Di ruang kunjungan, sudah ada Ningning yang menyambut dengan senyum cerah seperti biasa. Namun kali ini mungkin lebih terlihat bersemangat.
"Hai, adek Mas."
"Masss!! Ahh aku nunggu banget buat jatah kunjungan, abis terima surat dari Mas."
"Haha, iya. Makasih udah dateng lagi,"
"Nggak masalah ih aku malah seneng!! Seneng lagi kalo Mas ceritain beneran gimana pacar Mas! Huhu, aku baca dari surat Mas kemarin udah seneng bangettt, akhirnya Mas nggak jomblo lagi."
Jumantara ikut senang kala adiknya bersemangat seperti itu, namun tersirat kebingungan yang dengan segera ia suarakan.
"Mas kira, kamu sulit terima posisi Mas sekarang. Kamu apa nggak kaget, waktu Mas kasih kabar kalau Mas punya pacar, dan pacarnya laki-laki..?"
Ningning tersenyum manis, "Kaget jelas, Mas. Aku ingat dulu Mas Bagus masih suka cerita-cerita tentang perempuan cantik di sekolah. Tapi sekarang, kalau Mas memang mengakui dan bahkan udah menjalin hubungan sama laki-laki, Ning nggak gimana-gimana kok. Yang terpenting sekarang, Mas juga bisa bahagia di sini. Jangan Mas terus yang suruh Ning bahagia, Mas juga harus, dong!"
"Hahaha, iya deh. Makasih ya, udah nerima."
"Iyaa, Mamas. Aku ikut seneng banget pokoknya. Jadi, ceritain dong tentang pacar Mas! Namanya Mas Naradipta, ya? Hmm aku inget banget tuh yang kemarin di surat bilang, panggilnya Dipta aja, Nara khusus panggilan dari Mas, idihhh."
"Emang gitu, dia juga panggil Mas, Mas Ju. Nggak panggil Bagus kayak biasanya,"
"Idihhhh makin-makin. Udah deh, dunia punya kalian aja, aku di alam ghaib."
"Hahaha, oh iya. Nara juga titip salam buat kamu, dia pengen banget ketemu."
"Ih iyaaa? Aww salam balik yaa, aku juga pengen ketemu! Nanti deh aku gantian buat kunjungan sama Mas Dipta, tapi masih besok-besok aja ya, Ning abis ini langsung ke kampus, lagi sibuk-sibuknya." Ujar Ningning penuh sesal.
"Nggak apa-apa, makasih adek Mas."
"Ishh jangan makasih mulu!
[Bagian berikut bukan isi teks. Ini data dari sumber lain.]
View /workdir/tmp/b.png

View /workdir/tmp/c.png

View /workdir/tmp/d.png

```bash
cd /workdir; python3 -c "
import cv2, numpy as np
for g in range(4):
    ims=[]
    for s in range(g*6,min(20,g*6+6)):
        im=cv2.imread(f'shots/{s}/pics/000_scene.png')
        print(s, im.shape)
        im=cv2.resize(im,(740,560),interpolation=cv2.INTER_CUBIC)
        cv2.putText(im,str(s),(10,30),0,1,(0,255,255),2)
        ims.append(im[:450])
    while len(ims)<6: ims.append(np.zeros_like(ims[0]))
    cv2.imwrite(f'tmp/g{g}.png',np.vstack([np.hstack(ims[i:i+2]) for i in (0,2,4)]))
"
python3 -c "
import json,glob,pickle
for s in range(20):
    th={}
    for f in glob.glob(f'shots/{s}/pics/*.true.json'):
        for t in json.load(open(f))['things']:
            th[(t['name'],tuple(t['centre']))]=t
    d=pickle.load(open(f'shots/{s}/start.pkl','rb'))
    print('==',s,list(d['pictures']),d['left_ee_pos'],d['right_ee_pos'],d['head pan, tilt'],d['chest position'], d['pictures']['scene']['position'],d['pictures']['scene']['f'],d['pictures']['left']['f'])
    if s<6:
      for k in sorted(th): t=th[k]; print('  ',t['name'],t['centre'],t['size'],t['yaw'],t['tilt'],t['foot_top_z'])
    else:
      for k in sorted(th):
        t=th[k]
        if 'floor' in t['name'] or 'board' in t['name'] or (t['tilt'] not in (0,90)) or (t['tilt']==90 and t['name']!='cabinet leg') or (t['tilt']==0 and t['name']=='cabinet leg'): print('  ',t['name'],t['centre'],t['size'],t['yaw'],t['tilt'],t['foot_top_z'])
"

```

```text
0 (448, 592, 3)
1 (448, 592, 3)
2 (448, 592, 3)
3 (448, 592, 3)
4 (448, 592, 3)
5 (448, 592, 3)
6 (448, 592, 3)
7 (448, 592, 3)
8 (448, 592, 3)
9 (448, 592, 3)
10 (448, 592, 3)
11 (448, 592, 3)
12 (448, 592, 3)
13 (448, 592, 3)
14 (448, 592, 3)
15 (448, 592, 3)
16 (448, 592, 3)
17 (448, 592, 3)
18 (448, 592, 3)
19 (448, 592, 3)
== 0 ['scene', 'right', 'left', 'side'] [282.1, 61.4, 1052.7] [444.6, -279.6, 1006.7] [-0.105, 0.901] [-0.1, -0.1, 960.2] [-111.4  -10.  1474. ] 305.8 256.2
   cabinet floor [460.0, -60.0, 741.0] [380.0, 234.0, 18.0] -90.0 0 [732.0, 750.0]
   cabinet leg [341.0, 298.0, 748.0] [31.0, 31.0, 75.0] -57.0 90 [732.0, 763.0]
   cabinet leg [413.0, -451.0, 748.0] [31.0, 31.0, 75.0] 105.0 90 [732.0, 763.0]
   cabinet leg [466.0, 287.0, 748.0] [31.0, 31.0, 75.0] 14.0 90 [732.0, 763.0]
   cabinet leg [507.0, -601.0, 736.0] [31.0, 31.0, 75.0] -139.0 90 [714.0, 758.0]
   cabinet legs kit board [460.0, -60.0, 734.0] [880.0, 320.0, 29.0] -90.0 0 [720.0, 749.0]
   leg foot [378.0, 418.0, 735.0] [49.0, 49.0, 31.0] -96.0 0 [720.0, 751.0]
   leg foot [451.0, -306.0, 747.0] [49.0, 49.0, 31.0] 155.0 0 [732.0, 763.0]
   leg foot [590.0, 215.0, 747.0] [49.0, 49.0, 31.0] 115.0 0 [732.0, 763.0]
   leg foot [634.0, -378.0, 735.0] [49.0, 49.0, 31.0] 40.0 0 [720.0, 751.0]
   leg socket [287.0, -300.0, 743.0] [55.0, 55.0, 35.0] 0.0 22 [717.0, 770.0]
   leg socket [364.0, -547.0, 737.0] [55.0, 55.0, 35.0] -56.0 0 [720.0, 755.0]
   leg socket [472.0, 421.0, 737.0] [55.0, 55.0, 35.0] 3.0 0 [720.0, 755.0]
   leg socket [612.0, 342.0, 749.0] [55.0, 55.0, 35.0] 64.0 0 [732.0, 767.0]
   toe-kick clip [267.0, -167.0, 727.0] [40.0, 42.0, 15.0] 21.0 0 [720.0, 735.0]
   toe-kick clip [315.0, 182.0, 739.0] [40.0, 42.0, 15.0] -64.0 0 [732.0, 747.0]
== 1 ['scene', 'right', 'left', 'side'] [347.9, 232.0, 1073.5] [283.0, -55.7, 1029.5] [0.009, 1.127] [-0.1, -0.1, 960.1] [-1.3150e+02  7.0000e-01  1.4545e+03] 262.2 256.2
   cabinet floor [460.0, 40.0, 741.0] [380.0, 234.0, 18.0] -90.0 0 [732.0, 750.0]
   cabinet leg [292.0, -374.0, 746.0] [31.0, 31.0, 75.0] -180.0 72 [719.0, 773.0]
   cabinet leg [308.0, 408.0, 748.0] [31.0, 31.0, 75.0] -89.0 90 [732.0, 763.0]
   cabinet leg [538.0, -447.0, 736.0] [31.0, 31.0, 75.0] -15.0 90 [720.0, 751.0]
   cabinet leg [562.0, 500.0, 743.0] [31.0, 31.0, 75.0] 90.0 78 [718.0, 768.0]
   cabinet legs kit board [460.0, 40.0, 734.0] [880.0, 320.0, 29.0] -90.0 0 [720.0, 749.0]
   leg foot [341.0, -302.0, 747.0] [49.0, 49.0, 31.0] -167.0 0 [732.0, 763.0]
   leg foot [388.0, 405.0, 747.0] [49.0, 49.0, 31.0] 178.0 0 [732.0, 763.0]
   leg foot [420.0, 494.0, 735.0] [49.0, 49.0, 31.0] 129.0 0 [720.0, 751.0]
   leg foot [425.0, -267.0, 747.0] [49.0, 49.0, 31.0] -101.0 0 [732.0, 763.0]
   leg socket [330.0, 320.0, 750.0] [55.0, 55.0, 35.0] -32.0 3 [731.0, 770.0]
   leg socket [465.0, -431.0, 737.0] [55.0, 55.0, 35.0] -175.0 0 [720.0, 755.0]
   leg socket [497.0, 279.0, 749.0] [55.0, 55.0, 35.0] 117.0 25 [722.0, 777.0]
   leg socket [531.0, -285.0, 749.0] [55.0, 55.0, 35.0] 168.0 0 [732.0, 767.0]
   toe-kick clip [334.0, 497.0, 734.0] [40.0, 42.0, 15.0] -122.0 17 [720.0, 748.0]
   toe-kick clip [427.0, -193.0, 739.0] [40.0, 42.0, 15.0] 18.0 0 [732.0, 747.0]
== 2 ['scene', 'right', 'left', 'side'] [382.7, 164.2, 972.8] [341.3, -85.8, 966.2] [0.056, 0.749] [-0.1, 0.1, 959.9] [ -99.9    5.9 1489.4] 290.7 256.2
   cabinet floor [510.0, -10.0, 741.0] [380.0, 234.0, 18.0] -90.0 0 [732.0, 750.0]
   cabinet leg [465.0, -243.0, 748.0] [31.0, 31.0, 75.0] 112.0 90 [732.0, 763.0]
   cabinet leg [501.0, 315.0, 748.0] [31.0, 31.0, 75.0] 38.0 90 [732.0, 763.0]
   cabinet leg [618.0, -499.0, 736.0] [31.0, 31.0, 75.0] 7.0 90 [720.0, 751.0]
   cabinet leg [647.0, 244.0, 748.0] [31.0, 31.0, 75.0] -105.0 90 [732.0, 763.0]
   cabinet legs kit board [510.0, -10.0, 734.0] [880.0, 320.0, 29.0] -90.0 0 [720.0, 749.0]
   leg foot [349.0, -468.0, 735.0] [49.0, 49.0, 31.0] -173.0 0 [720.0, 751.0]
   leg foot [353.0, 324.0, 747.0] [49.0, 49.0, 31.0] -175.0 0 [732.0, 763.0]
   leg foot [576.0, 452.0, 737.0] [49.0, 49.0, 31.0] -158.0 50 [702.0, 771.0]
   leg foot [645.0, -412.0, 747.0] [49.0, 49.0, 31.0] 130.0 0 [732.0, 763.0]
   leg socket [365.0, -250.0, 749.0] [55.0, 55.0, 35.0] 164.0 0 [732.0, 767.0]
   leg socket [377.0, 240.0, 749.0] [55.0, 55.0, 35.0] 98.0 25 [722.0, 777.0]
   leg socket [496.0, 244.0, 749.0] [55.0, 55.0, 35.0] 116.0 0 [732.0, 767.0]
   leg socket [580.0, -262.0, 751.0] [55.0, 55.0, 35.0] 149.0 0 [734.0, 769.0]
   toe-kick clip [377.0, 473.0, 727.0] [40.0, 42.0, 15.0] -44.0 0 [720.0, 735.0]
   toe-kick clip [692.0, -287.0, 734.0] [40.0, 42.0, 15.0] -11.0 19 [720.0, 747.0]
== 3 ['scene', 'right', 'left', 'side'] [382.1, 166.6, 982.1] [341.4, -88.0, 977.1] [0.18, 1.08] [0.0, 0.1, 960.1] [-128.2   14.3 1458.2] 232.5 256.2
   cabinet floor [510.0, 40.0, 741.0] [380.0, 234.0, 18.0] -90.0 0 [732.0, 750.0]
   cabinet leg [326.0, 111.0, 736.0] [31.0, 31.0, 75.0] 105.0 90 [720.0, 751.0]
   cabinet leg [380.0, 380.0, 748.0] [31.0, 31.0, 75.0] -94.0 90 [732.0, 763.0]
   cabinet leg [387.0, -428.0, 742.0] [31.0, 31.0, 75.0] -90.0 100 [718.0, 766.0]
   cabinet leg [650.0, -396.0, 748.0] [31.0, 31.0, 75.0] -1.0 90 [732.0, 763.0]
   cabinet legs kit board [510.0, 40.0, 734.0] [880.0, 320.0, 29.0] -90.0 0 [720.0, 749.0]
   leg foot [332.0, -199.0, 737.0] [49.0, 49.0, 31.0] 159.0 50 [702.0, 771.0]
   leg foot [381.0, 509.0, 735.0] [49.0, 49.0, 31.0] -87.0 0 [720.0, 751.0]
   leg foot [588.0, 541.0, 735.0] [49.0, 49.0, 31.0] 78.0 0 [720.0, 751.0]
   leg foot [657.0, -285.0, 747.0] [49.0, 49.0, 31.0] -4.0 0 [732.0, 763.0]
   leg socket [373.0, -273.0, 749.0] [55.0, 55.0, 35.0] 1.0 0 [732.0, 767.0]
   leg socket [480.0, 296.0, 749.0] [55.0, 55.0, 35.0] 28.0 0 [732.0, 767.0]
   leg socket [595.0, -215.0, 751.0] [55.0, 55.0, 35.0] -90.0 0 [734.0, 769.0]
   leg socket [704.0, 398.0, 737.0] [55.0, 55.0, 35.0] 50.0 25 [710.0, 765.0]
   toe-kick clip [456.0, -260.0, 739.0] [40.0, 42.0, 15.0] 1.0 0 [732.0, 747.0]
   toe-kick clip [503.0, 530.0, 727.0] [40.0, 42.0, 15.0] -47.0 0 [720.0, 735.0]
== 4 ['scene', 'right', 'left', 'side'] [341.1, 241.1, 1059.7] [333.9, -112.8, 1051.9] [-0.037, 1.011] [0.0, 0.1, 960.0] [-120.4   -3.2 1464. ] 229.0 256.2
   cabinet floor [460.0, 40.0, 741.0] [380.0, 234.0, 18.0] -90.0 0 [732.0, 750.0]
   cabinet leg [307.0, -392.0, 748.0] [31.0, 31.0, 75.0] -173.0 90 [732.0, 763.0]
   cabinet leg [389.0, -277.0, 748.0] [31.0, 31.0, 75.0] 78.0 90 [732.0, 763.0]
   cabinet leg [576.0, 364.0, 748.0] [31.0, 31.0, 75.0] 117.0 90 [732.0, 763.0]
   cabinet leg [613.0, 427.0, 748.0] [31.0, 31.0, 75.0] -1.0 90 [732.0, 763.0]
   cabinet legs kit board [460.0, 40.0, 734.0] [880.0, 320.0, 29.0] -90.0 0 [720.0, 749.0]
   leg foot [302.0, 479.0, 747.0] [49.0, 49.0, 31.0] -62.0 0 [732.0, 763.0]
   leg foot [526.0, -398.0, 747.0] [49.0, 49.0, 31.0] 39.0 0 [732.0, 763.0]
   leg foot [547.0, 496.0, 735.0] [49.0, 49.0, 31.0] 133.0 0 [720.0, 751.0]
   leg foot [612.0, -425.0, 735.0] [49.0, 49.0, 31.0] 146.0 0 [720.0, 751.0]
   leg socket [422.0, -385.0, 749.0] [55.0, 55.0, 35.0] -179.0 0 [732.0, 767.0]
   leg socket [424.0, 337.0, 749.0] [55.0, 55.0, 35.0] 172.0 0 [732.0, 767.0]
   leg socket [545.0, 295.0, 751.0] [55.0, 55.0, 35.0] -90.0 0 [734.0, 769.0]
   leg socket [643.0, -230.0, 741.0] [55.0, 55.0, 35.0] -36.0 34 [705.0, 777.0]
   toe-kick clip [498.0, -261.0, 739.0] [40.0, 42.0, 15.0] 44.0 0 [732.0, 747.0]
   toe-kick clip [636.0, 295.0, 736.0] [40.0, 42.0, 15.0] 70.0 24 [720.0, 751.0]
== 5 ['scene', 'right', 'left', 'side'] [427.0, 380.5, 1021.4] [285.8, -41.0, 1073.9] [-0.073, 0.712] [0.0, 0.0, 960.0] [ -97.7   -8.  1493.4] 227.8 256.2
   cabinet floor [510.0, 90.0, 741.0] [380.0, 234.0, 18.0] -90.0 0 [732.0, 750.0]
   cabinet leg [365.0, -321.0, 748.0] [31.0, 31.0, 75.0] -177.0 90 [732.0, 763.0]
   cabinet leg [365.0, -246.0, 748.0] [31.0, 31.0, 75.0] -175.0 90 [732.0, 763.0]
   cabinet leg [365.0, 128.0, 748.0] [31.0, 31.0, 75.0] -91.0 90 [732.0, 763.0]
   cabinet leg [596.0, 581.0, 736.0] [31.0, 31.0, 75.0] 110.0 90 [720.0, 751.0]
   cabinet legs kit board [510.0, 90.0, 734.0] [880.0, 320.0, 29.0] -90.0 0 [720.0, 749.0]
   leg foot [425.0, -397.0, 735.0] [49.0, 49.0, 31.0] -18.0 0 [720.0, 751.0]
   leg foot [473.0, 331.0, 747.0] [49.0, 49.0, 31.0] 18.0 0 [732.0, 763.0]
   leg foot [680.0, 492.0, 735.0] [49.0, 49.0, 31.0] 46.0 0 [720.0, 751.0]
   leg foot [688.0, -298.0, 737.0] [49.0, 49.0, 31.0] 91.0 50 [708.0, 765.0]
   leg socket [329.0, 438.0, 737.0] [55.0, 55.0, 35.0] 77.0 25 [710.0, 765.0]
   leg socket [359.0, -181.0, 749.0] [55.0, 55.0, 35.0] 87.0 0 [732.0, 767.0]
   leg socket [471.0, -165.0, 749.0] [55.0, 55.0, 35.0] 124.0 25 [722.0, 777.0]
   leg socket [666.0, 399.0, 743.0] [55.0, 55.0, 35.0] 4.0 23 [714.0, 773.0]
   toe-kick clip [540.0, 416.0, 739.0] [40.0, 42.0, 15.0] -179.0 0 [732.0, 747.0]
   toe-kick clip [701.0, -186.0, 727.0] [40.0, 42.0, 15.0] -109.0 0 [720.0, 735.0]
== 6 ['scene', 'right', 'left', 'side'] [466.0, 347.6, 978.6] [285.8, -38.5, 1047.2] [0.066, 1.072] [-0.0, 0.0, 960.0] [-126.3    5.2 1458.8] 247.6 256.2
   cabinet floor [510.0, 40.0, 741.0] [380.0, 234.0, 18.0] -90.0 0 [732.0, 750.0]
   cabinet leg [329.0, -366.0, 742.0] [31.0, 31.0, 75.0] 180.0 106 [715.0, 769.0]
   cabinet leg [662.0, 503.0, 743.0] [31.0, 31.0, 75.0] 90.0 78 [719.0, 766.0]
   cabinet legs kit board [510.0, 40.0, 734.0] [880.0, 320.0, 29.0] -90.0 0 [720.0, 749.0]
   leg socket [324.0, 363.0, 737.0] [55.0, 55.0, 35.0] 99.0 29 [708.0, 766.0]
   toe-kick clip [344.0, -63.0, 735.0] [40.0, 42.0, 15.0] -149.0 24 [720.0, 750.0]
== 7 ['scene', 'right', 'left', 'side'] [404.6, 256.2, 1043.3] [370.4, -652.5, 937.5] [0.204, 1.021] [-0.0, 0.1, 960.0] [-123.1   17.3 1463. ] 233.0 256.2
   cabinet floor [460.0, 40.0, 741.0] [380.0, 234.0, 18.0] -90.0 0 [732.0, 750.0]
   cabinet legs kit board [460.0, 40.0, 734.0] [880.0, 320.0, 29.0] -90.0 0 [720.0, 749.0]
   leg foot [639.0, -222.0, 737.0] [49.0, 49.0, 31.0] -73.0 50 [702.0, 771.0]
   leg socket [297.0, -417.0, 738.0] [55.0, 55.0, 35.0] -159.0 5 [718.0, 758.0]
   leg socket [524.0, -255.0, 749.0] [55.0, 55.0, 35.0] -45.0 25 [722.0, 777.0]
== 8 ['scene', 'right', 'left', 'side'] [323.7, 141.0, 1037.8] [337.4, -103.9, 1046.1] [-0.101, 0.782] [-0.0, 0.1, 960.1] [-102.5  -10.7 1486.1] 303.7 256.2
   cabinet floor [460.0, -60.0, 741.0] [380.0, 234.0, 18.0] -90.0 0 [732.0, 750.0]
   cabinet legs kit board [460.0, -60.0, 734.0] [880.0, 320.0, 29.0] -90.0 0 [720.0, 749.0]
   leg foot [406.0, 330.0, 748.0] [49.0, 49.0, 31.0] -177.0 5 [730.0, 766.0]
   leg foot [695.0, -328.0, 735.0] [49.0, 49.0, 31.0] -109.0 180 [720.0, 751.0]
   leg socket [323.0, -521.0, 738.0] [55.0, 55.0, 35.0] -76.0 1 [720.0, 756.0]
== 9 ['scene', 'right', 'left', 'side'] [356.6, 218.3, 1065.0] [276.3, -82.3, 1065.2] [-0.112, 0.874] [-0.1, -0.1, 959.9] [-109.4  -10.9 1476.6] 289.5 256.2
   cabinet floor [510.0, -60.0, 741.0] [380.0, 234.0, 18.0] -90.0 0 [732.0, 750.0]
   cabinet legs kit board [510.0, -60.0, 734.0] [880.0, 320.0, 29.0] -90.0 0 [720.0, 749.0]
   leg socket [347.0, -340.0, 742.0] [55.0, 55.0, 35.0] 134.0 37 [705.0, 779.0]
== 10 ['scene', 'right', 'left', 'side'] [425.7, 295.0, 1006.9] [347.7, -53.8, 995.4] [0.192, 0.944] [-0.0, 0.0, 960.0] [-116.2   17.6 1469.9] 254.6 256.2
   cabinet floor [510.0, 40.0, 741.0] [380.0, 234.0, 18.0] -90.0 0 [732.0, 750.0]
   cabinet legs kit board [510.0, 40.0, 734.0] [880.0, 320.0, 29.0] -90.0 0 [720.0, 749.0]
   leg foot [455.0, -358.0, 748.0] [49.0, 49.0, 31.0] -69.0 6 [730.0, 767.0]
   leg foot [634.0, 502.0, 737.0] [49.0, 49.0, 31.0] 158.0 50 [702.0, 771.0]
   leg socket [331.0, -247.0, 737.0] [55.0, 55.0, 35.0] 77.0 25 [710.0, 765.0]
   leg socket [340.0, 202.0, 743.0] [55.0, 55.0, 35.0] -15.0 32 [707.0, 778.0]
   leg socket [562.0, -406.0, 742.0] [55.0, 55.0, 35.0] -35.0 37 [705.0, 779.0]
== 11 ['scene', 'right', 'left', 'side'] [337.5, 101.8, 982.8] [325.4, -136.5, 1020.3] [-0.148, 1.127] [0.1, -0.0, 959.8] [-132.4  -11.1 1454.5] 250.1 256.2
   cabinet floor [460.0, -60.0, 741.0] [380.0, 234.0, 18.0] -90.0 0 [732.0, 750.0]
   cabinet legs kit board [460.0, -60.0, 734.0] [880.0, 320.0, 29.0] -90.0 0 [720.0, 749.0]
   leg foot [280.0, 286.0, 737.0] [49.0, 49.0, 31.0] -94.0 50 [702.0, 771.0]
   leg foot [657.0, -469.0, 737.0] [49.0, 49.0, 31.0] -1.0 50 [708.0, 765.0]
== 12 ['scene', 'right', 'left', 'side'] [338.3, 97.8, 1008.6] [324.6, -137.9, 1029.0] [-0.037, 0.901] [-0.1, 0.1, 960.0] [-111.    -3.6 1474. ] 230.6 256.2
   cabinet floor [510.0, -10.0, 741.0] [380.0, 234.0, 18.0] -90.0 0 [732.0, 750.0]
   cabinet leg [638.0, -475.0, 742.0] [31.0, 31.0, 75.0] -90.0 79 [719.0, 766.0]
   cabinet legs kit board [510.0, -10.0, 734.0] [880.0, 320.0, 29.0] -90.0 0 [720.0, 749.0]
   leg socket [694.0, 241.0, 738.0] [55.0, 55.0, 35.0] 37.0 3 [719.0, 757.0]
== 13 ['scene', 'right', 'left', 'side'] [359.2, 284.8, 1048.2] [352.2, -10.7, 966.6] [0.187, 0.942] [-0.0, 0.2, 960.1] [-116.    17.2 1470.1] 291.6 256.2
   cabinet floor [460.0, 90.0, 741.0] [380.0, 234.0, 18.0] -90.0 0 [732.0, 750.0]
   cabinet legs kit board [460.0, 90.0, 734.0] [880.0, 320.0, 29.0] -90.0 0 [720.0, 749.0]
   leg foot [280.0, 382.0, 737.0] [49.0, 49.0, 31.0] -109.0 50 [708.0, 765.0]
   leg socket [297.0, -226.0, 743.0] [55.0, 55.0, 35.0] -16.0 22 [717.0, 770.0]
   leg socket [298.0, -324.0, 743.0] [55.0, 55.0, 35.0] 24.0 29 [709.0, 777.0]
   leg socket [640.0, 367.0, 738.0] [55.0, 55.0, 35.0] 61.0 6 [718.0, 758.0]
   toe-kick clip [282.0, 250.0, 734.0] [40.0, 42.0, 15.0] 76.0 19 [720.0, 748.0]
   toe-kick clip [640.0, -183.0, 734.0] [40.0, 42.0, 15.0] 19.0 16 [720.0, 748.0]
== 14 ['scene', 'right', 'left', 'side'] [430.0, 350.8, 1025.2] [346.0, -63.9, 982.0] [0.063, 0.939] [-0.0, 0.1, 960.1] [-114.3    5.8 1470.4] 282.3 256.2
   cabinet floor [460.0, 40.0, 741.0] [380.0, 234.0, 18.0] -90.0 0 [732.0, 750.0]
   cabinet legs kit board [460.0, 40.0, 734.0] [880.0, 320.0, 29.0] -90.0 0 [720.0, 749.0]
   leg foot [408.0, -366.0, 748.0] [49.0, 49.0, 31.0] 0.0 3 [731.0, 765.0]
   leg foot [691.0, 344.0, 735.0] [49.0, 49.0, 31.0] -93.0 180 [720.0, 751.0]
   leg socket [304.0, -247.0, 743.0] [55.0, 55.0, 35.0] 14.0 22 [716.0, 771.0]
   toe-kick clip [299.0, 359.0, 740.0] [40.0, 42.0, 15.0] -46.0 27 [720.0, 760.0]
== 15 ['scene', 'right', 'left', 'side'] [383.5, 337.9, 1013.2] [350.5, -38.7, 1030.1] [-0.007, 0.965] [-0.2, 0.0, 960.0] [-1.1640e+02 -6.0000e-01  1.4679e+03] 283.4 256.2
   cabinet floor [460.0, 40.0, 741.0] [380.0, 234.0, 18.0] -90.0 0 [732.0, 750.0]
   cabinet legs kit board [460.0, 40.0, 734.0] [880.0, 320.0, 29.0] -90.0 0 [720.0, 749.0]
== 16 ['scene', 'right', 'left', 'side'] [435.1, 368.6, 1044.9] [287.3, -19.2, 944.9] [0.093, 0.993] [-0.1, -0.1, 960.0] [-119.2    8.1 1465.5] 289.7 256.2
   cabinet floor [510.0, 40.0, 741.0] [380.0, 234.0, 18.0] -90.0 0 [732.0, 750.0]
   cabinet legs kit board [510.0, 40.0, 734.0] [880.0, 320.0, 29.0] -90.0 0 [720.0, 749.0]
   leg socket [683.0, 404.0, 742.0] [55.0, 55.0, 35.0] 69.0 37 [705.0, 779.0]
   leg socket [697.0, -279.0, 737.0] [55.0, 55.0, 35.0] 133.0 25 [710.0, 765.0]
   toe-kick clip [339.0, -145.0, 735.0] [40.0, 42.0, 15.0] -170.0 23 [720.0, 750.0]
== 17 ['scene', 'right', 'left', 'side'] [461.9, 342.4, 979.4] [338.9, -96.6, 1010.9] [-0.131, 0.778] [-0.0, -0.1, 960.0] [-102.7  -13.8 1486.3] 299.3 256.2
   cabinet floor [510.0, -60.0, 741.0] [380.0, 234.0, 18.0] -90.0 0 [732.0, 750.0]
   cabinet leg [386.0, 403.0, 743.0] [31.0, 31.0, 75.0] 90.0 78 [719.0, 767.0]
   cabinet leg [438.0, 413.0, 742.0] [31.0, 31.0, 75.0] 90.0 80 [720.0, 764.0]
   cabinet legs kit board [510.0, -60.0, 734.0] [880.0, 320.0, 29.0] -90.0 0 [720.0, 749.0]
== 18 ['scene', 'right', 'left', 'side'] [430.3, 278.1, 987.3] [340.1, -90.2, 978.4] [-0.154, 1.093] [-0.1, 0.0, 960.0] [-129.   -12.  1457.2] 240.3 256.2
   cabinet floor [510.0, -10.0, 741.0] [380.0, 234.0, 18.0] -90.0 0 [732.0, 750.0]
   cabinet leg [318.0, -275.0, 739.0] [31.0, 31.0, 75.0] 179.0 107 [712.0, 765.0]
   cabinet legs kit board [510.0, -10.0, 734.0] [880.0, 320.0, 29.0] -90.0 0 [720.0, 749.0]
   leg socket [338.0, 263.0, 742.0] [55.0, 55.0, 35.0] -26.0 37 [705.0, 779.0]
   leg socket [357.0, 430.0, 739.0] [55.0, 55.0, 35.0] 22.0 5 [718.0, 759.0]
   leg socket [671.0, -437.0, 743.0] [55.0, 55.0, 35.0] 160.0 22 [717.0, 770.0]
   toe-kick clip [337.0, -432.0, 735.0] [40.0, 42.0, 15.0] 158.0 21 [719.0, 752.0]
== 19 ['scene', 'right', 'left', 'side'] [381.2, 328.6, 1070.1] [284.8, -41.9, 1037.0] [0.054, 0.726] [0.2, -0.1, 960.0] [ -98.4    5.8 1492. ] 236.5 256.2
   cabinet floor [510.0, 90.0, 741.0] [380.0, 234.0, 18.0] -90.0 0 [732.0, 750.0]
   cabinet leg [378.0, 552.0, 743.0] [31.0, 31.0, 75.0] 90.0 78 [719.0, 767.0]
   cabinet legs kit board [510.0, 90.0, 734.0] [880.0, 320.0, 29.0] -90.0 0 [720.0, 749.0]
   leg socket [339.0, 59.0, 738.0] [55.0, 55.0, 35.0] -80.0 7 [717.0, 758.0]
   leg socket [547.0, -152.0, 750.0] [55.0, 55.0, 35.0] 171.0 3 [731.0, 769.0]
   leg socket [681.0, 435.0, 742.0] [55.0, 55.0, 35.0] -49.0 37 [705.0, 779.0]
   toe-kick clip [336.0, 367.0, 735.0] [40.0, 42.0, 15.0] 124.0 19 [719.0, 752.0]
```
Ayo dong ceritain lagi tentang Mas Dipta, gimana orangnya, gimana kalian jadi deket, gimana bisa Mas sadar kalau cinta sama dia, ya ya?"
"Itu kalau diceritain panjang, Dek. Bisa—"
Tiiit. Tiit.
"—Tuh, kan. Abis waktunya. Kalau cerita di sini nggak bakal cukup. Nanti Mas kirim lewat surat aja, ya? Nggak apa-apa, kan?"
"Yaudah deh, nggak apa-apa. Tapi aku nggak sabar loh, Mas. Nulisnya yang cepet yaa!"
"Astaga, anak ini. Iya iya, Mas usahakan."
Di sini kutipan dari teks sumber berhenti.